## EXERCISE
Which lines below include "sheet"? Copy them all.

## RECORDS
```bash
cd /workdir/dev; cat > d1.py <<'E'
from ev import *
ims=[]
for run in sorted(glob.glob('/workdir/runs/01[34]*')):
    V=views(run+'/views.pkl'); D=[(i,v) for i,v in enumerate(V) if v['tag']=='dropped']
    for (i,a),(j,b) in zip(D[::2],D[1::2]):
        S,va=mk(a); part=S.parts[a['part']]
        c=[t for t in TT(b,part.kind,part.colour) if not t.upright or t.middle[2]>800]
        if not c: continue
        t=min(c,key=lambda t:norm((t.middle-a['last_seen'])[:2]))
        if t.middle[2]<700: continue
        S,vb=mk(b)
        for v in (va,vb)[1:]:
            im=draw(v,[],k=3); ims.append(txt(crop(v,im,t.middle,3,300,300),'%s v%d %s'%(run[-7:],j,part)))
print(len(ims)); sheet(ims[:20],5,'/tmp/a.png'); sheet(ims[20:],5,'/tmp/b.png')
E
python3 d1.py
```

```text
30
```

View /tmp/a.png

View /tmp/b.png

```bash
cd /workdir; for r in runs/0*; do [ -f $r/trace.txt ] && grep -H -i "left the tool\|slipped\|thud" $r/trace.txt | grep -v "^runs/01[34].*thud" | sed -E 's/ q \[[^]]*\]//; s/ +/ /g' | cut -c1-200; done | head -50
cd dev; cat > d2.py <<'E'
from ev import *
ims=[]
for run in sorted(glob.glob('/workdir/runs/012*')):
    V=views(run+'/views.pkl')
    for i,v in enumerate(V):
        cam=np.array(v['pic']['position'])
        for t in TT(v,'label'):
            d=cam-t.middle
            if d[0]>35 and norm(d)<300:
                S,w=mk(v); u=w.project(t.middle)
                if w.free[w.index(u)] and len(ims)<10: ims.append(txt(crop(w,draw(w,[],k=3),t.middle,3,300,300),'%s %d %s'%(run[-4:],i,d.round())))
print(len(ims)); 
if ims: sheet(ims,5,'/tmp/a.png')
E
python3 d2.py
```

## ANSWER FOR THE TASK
print(len(ims)); sheet(ims[:20],5,'/tmp/a.png'); sheet(ims[20:],5,'/tmp/b.png')
if ims: sheet(ims,5,'/tmp/a.png')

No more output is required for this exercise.